Skydiving Operations at VNC

Skydiving Operations at VNC

Dear VASI Members,

This past week I was invited to an informal discussion on an issue which will affect you as a user of the Venice Airport.

The commercial tenants of VNC gathered to discuss a request for a parachuting business. This has been requested/proposed since 2009, and the Venice airport has declined the request out of safety concerns. In 2010, an FAA inspector determined that these operations would in fact be safe at VNC. Last year, the FAA directed the manager of Venice Airport to make progress toward accommodating skydiving operations, since this is an aeronautical activity that deserves to be allowed at the airport as much as any other. The implications are that if this federally-funded airport did not allow all aeronautical activities as per the FAA guidance, then funding would be taken away.

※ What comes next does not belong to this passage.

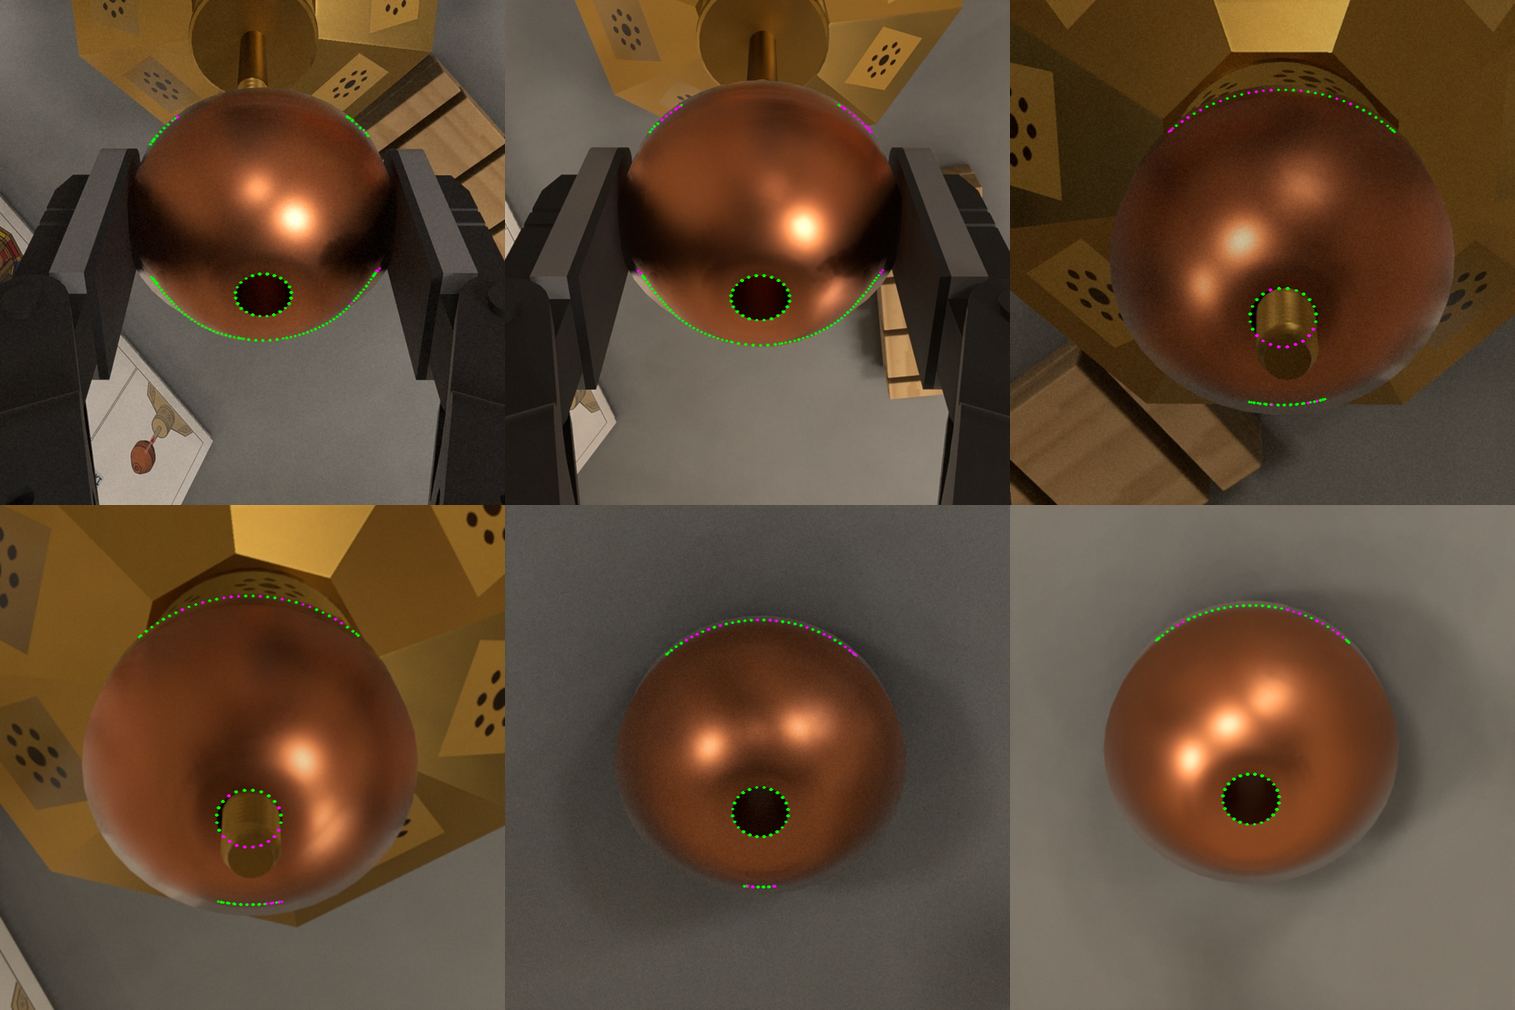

The city has hired a consultant to look at and summarize all of the issues involved with skydiving operations at VNC. Dr. David Byers has worked with this issue at several other airports, and is also quite well versed in aviation safety and working with the FAA. I let him know that I was at this meeting to represent the 240 or so members of the Venice Airport flying community. The most effective step for VASI at this time would be to compile the inputs from all of you for Dr. Byers. With that in mind, I’d urge you to jot down you thoughts and concerns, send them to me, and I will forward them for the report. If you wish to stay anonymous, please mention that.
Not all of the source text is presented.